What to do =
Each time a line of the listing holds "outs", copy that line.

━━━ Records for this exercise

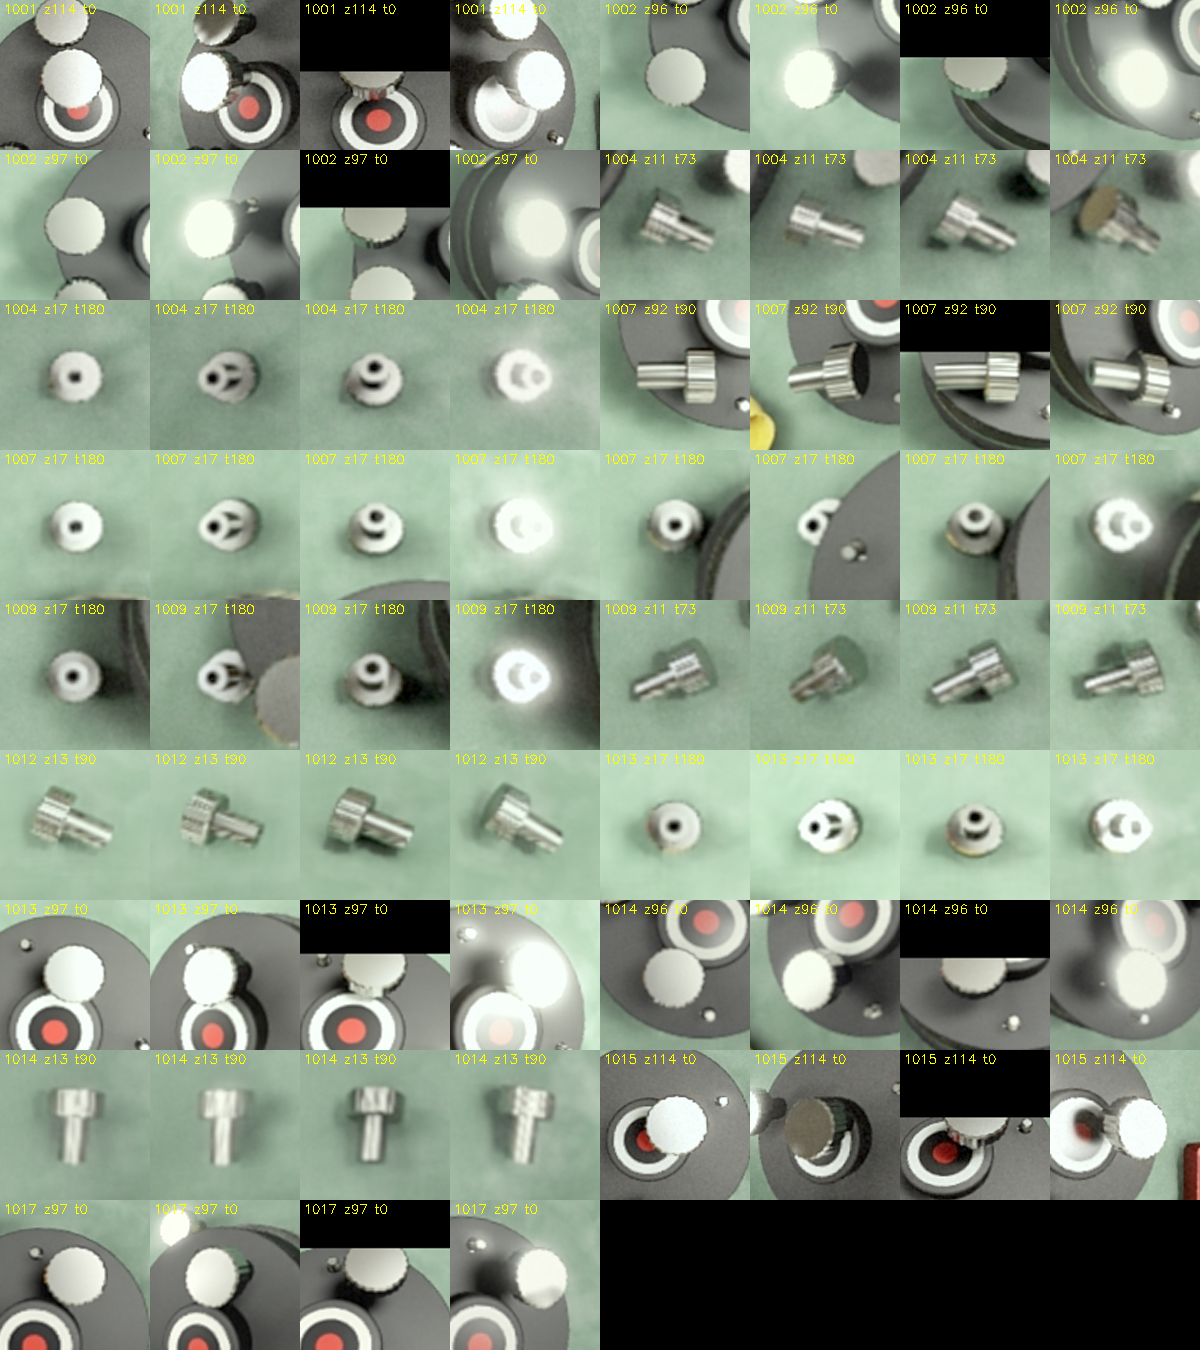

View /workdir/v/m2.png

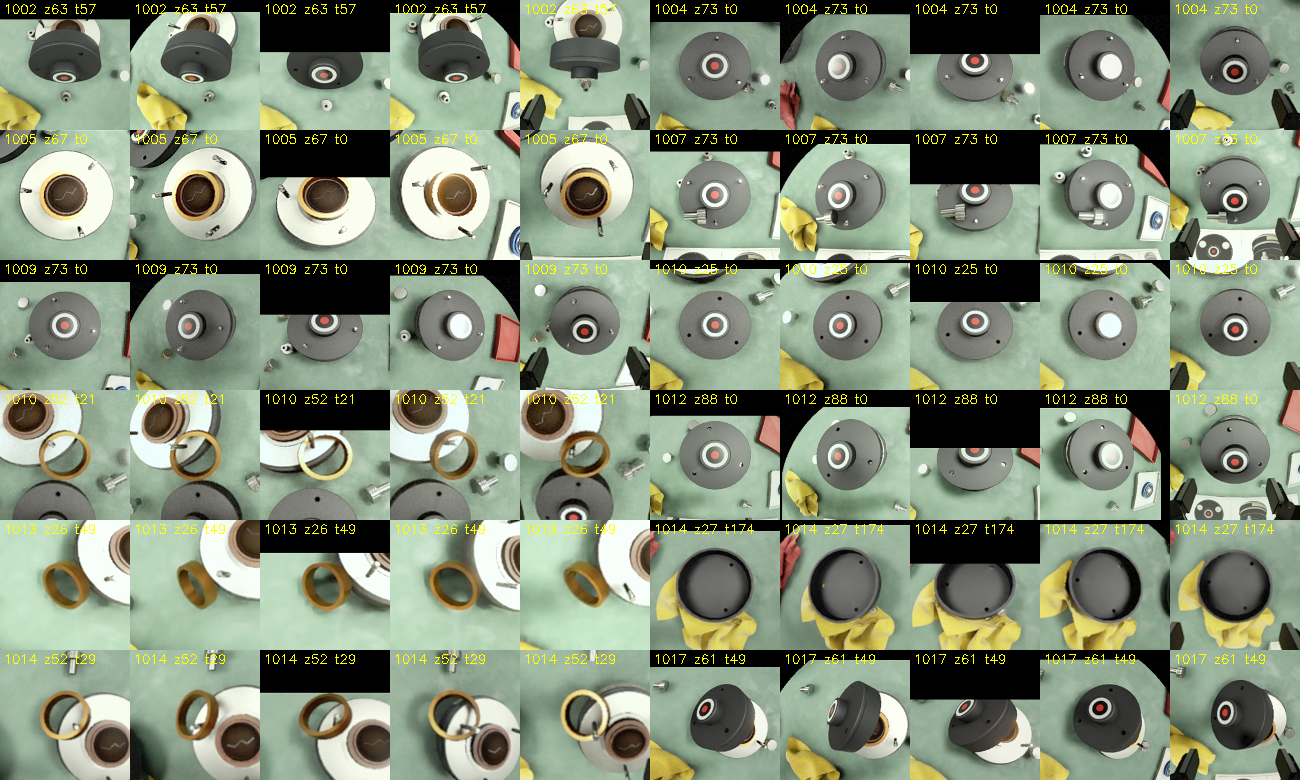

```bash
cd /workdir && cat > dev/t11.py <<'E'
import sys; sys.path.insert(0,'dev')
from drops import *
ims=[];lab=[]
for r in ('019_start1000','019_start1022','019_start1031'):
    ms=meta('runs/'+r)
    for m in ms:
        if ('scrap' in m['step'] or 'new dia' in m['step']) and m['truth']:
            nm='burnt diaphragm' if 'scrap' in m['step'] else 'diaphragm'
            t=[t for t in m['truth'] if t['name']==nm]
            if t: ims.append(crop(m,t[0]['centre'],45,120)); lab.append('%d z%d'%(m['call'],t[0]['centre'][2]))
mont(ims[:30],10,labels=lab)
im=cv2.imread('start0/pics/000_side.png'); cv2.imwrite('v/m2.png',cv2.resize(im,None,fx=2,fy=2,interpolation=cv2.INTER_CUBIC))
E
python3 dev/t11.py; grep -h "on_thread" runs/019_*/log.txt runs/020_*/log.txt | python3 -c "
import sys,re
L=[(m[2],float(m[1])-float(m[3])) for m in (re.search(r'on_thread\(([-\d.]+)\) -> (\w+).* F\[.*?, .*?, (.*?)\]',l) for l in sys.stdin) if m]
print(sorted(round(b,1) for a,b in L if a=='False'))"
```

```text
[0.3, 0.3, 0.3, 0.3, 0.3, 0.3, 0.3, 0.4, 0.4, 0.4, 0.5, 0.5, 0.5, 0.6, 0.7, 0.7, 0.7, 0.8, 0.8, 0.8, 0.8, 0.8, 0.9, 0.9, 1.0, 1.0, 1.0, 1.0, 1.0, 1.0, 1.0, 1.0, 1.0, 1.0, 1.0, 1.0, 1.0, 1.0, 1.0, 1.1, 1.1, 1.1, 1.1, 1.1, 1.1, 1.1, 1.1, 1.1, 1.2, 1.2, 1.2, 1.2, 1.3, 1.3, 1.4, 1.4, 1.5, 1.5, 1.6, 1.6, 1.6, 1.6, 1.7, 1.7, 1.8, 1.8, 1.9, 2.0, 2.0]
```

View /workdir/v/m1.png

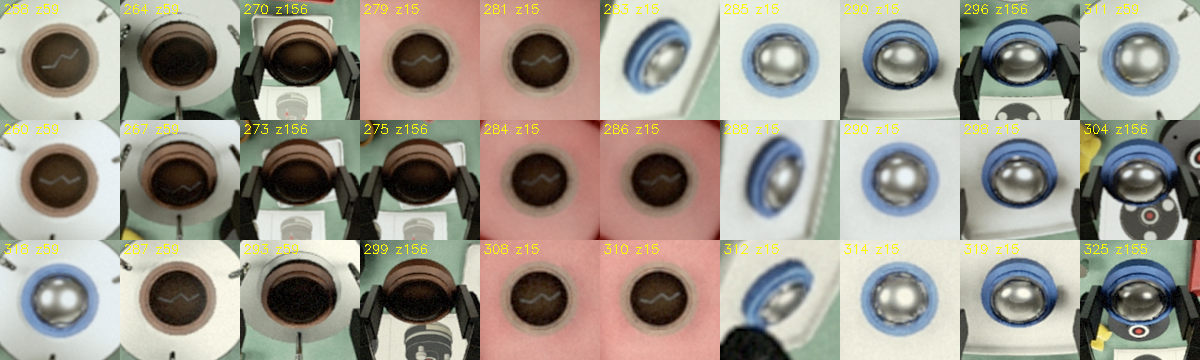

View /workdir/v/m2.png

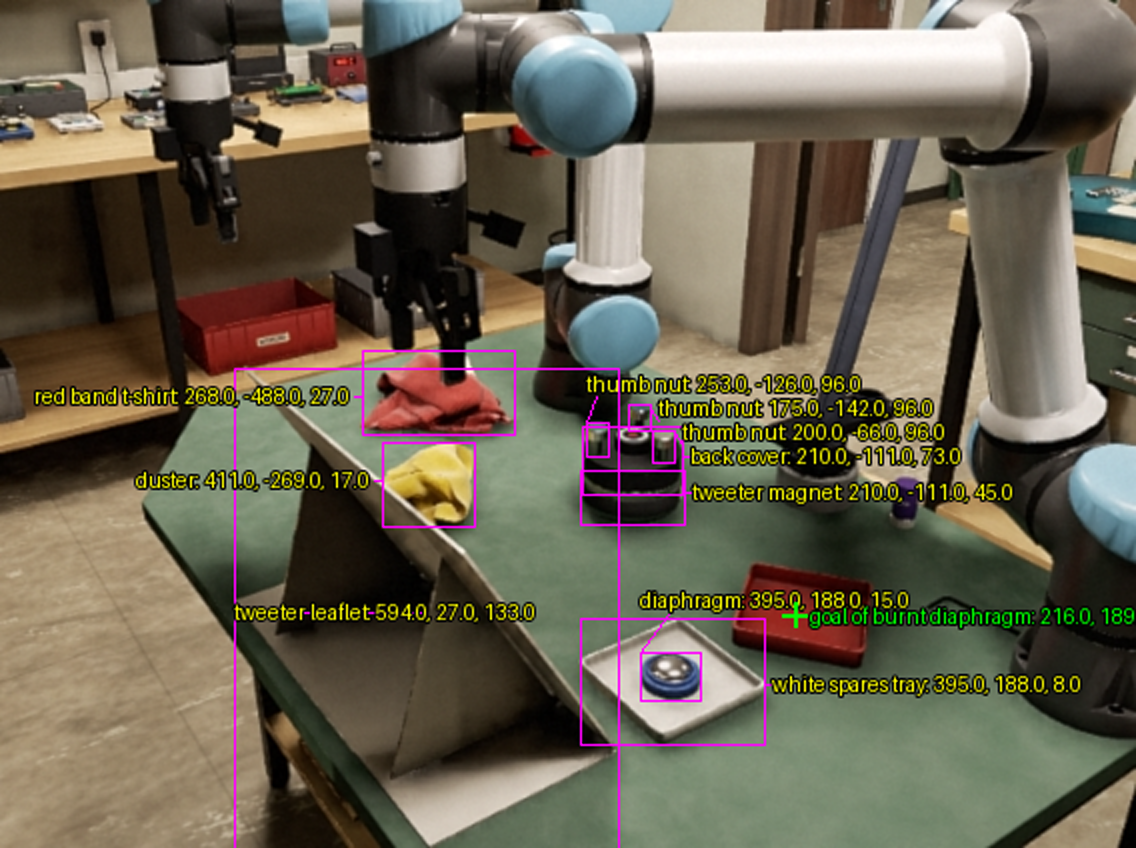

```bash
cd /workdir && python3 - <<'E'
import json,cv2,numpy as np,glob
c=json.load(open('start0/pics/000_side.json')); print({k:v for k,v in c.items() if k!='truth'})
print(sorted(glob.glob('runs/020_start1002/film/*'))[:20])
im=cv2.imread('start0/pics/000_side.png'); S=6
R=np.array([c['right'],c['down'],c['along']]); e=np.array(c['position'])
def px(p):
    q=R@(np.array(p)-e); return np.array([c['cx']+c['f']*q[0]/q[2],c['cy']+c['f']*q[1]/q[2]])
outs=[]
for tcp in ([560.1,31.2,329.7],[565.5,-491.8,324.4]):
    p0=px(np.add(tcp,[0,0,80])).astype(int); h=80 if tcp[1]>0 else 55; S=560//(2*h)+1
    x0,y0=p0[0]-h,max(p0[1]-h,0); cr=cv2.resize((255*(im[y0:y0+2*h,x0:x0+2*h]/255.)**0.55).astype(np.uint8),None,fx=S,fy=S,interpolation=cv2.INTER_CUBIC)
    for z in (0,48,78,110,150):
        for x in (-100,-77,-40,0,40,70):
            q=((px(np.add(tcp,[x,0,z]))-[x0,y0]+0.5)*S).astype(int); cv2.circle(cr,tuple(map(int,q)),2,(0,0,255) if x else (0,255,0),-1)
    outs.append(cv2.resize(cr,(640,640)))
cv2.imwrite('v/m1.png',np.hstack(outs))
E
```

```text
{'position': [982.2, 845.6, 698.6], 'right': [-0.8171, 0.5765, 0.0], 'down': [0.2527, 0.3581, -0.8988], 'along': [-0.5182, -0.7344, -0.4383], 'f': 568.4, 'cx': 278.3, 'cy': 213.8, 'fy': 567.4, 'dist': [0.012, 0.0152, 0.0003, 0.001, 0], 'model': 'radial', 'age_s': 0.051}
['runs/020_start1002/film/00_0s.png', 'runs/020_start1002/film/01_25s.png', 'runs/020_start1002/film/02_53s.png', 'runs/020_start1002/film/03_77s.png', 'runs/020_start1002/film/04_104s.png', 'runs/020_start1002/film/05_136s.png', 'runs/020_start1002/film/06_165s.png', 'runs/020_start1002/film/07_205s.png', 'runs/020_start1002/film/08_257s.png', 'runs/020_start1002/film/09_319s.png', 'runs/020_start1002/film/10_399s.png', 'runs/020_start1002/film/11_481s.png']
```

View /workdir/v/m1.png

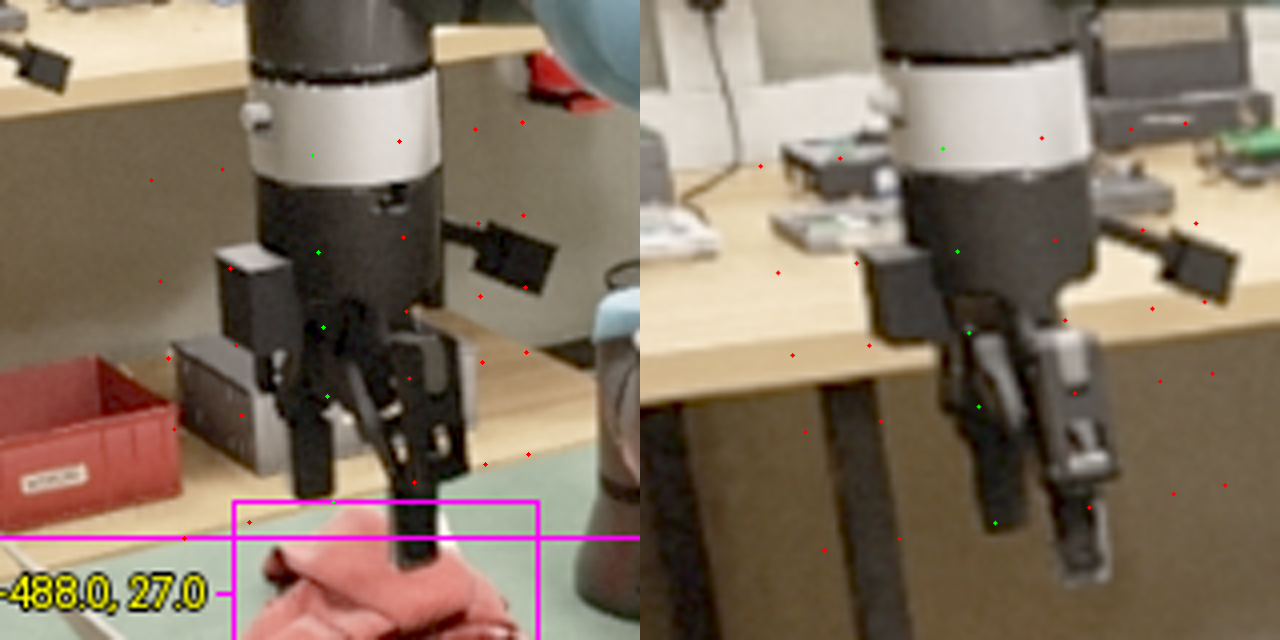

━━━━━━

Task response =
outs=[]
    outs.append(cv2.resize(cr,(640,640)))
cv2.imwrite('v/m1.png',np.hstack(outs))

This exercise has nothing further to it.